4) HOWEVER, this totally does not excuse Tyra's totally infuriating essentialization of people of colour. Tyra (and creative director Mr. Jay) urges the girls to express emotions in their photo shoots by "imagining the suffering of the Egyptian people," getting in tune with the "Tibetan spirituality" and trying to feel the music because "music is everywhere in Botswana." EEEEERRRRRGH. And when at judging, one of the girls confesses to not knowing how to express this "Tibetan spirituality" because she doesn't know anything about Tibet, Tyra admonishes her, saying that she should have asked questions.

Tyra: "I could have told you about Tibet, told you about the spirituality and told you about the Dalai Lama, and...mumble mumble. But you should have asked me, I could have told you about the Dalai Lama."

Wow, Tyra, nuanced understanding of Tibetan culture.

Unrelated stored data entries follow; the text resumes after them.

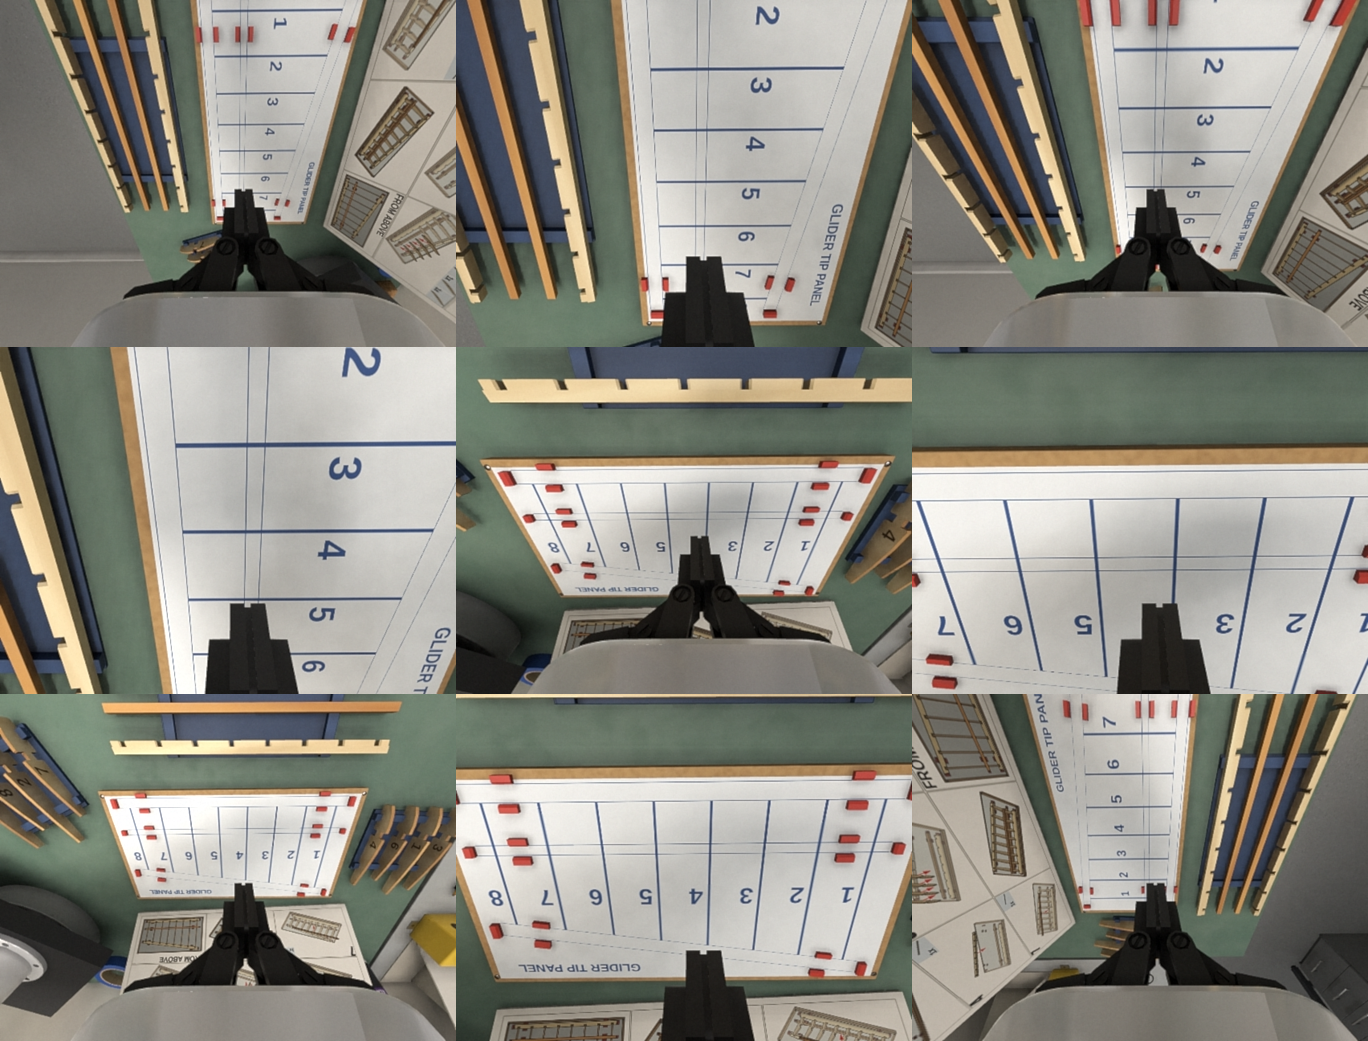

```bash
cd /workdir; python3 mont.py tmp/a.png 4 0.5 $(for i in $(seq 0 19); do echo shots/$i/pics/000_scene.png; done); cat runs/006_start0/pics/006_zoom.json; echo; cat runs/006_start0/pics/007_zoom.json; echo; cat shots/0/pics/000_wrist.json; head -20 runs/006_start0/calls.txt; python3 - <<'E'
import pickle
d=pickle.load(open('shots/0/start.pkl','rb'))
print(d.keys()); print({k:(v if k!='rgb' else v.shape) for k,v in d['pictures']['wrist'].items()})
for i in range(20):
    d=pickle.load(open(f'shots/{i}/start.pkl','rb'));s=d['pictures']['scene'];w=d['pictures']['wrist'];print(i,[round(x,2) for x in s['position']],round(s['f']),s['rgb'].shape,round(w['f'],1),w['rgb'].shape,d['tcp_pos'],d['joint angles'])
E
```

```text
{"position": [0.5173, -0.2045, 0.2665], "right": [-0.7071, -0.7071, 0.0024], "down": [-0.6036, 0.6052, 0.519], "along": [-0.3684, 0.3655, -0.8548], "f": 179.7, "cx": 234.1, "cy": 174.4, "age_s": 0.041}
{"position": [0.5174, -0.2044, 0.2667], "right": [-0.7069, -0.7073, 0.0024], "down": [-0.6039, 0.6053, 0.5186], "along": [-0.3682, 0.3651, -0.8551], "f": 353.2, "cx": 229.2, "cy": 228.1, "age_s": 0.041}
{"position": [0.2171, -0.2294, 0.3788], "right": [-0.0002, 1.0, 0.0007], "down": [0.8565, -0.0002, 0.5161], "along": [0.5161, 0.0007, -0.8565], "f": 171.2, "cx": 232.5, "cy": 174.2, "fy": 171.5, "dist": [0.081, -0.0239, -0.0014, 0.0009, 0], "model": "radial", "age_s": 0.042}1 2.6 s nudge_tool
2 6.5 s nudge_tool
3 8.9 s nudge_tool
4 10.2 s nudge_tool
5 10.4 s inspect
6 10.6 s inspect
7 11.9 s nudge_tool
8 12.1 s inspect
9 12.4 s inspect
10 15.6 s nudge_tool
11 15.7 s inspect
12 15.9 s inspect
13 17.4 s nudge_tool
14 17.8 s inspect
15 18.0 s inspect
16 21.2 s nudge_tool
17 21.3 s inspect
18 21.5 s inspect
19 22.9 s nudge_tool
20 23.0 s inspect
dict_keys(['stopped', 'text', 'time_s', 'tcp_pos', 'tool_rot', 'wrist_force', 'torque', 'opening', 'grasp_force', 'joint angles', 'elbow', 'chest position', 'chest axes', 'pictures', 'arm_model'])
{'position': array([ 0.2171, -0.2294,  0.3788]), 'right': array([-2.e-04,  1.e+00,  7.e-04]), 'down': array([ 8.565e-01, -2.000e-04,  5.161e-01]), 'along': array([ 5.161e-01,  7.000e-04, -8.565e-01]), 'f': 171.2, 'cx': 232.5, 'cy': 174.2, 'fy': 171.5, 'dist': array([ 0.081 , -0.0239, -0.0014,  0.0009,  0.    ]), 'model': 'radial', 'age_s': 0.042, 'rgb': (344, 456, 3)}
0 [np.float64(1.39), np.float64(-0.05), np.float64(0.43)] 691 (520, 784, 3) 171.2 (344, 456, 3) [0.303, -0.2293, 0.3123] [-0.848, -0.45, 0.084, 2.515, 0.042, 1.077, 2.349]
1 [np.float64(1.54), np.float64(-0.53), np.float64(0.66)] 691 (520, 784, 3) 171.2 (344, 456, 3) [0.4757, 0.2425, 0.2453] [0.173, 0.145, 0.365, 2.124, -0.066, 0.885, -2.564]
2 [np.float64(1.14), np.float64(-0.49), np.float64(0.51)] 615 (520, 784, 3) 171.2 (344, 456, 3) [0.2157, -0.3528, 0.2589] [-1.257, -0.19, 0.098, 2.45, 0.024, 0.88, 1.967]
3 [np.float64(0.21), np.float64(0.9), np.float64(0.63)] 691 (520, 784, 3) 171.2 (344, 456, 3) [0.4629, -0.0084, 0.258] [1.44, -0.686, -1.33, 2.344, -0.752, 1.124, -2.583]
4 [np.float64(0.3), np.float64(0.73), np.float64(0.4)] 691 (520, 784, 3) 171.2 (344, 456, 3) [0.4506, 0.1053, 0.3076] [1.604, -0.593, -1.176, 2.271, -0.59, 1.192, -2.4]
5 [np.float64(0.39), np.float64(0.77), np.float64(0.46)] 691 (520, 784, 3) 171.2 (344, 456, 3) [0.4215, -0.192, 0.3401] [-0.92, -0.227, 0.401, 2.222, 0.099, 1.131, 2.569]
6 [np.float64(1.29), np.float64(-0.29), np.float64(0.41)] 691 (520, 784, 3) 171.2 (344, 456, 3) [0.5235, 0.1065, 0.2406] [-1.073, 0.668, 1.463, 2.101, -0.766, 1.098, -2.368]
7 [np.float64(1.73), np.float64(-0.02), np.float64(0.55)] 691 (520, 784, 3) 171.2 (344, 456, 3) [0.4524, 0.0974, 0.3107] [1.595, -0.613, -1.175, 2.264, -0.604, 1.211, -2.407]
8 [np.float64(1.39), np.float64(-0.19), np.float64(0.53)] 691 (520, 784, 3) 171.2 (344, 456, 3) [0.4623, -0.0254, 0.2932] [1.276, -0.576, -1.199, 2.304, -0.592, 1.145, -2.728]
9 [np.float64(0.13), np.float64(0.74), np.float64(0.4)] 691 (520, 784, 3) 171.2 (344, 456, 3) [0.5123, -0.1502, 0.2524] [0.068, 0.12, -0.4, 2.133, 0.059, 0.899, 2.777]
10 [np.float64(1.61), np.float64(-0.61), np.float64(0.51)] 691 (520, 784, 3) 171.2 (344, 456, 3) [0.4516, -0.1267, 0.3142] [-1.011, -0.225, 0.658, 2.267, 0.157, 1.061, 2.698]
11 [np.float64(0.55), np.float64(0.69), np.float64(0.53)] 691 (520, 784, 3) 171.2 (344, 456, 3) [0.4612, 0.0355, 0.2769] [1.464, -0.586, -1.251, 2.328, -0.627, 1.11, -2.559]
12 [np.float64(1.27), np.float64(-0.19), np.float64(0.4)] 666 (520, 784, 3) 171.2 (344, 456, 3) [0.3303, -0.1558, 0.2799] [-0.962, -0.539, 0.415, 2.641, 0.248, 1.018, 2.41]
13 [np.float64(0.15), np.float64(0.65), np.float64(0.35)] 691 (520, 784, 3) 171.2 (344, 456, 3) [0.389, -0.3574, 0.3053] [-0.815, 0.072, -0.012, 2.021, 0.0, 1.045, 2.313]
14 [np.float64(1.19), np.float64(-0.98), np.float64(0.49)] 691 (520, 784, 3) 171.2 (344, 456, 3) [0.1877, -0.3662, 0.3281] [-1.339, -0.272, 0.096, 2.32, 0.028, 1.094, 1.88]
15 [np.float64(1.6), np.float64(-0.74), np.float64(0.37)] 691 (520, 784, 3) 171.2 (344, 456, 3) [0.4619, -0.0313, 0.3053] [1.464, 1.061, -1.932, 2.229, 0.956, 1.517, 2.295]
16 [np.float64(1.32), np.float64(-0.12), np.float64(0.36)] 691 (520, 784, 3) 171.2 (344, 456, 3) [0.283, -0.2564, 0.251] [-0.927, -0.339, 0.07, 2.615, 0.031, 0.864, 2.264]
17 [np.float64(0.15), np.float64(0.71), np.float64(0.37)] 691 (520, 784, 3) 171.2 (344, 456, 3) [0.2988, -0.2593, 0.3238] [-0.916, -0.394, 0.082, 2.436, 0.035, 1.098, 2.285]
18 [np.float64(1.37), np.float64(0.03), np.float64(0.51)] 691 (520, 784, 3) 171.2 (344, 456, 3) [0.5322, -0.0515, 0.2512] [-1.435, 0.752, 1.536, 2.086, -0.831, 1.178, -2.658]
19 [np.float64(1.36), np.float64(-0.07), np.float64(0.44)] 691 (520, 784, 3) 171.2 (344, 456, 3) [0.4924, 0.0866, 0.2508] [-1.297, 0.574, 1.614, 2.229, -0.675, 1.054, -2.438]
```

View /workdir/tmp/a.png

5) Tyra refers constantly to these depictions of biracial people as being "exotic," and beautiful, and on and on and on. Racialicious has an excellent article about stereotypes of biracial people as being somehow more beautiful, exotic, "futuristic" and special. Even positive stereotypes (i.e. biracial people are exceptionally beautiful, Asians are good at math) are harmful because it restricts the definition of beauty, essentializes the people in question, and marginalizes you if you happen to be an Asian who hates math or a biracial person who is not considered attractive by the dominant culture.

6) We CANNOT, simply CANNOT, ignore the history of minstrel shows and blackface, and how this photoshoot echoes that.

7) Although I am speaking from a place of white privilege and therefore do not have an understanding of what it is like to live life as a person of colour, I know that this experience is different from mine and that people of colour face a multitude of forms of oppression every day. The mere implication that these (mostly white) wannabe-models can put on a different colour skin for a day, dress up in "Native American headresses," (yes, this happened) say "oh, this is nice, I look exotic," and then strip off the skin colour is profoundly insulting. It mocks the very real racism experienced by people of colour and women of colour everyday.

8) Tyra has done this shit before. In cycle 4 of America's Next Top Model, she dressed the girls up, colouring their skin, as ethnic or biracial women and urged them to "take on the persona of each race."

Check out this link to see the photoshoot itself. And good luck not staring at the computer screen with your mouth open, gaping at the offensiveness.

Any thoughts? Given the history of fashion of doing blackface photo shoots--when black models are often systematically discriminated against--is this not infuriating?